Miri bilang, kapan-kapan mereka juga akan dipertemukan. Tinggal menunggu waktu yang pas di masa depan. Bagaimana skenario yang akan mereka atur, jadi rahasia soal transmigrasi ketiganya benar-benar tetap aman.

***

"Aku pulang ....!" kata Apo pada pukul 5 sore. Dia langsung menghambur masuk karena mobil Mile sudah di depan, jadi sang suami bisa langsung ditemukan.

"Oh, hai. Kenapa cepat sekali? Kupikir akan sampai malam," kata Mile yang tadinya rebahan di atas sofa. Agaknya lelaki itu masih lelah untuk lepas-lepas, jadi hanya menyandarkan tubuhnya seperti jeli.

"Hehehe, maunya sih tadi begitu. Tapi sudah cukup soal makan-makan. Aku kenyang karena mencoba berbagai jajan. Jadi rasanya malas untuk makan malam."

"Hohoho, dasar ...." kata Mile yang menarik Apo ke pangkuannya.

BRUGHHH!

"Eh, Mile!"

"Ingin melihat sunset bersamaku? Ke sana," kata Mile sembari menunjuk dinding kaca. "Bagus, hmmm. Setidaknya begini dulu agar aku bisa charge baterai."

Apo pun merona tipis. Untung sorotan sunset menyamarkan hal itu, jadi dia tak terlalu malu. "Ahh! Geli!" batinnya ketika Mile menghirupi bagian leher.
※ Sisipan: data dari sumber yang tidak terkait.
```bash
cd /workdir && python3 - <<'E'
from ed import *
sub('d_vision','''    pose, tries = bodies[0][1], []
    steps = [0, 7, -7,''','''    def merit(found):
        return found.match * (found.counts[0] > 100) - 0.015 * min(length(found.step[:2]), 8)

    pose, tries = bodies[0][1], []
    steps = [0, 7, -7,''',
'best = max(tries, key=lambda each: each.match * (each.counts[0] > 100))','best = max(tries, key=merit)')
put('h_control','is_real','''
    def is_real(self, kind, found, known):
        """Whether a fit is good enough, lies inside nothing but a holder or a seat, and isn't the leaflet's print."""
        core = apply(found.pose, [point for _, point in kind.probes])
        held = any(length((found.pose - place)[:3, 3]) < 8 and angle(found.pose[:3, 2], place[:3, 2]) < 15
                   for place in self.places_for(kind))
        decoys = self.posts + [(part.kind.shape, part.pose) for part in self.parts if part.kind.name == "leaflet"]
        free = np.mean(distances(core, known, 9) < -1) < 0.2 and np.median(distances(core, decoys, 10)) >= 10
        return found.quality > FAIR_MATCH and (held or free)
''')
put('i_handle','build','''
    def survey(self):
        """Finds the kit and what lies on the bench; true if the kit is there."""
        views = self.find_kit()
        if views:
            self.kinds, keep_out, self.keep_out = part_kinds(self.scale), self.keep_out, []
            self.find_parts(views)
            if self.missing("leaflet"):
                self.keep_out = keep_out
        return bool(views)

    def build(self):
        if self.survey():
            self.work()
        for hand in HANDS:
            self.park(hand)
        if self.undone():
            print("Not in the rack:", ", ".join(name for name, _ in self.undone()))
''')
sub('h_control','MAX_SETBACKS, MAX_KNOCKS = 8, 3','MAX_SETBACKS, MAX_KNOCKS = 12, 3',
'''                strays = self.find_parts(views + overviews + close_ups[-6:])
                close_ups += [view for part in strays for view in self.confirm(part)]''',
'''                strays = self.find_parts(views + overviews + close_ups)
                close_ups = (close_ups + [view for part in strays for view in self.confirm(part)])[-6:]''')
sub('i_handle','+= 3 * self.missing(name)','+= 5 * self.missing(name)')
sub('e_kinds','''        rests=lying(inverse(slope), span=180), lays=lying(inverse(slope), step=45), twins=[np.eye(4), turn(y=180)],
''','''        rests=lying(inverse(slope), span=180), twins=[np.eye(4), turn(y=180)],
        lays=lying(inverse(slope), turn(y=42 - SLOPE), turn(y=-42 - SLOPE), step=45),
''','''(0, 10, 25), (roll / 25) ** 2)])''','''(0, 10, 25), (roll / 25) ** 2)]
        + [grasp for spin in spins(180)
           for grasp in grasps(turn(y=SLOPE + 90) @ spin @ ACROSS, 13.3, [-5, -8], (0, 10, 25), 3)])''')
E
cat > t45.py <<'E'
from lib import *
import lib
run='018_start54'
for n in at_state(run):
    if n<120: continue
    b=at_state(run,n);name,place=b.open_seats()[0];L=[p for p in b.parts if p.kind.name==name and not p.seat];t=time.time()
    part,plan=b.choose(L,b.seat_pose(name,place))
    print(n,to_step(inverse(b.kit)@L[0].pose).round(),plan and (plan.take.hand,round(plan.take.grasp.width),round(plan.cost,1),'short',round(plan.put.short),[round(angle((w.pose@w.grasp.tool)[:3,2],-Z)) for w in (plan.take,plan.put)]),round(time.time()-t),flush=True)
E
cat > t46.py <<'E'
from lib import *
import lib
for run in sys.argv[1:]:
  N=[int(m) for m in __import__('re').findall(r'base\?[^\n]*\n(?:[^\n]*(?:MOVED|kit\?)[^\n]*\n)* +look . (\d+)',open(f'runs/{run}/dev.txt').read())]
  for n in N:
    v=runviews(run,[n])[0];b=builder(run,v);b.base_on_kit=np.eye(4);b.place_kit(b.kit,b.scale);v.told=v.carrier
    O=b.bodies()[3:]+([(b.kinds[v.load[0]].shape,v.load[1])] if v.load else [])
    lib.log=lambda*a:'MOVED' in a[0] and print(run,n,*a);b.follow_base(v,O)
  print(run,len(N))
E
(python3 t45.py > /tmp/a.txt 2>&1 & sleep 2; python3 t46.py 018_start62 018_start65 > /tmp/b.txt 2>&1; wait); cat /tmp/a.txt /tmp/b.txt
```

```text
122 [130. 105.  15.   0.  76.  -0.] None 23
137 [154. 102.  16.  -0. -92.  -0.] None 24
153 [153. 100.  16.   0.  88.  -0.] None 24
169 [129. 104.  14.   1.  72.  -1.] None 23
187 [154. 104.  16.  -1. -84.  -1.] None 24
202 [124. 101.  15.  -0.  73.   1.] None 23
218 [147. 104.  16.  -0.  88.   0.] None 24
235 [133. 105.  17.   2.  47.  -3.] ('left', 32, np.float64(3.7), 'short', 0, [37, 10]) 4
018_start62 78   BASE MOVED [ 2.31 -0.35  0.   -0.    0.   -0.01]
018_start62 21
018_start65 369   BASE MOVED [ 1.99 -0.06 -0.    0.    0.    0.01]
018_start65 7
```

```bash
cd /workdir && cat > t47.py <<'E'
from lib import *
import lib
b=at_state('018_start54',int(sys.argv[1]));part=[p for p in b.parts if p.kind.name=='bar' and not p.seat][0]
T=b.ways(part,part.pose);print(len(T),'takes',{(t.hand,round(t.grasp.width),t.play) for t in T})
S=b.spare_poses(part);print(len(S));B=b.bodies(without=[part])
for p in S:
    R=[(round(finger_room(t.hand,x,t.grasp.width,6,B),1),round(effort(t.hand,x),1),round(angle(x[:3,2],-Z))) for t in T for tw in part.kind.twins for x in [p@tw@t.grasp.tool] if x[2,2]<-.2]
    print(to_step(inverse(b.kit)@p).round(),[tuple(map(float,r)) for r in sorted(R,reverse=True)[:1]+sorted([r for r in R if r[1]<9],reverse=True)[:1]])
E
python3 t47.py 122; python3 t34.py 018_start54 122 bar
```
"Kau ini tidak tahu aku bau, ya? Biarkan aku mandi dulu, Mile. Sebentar--"

"Tidak, tidak. Pokoknya di sini dulu sampai kulepas," kata Mile lantas memandang Apo dengan senyum tipisnya. "Karena aku mau minta maaf, hampir melupakan ini hari anniversary pernikahan kita."

Bersambung ....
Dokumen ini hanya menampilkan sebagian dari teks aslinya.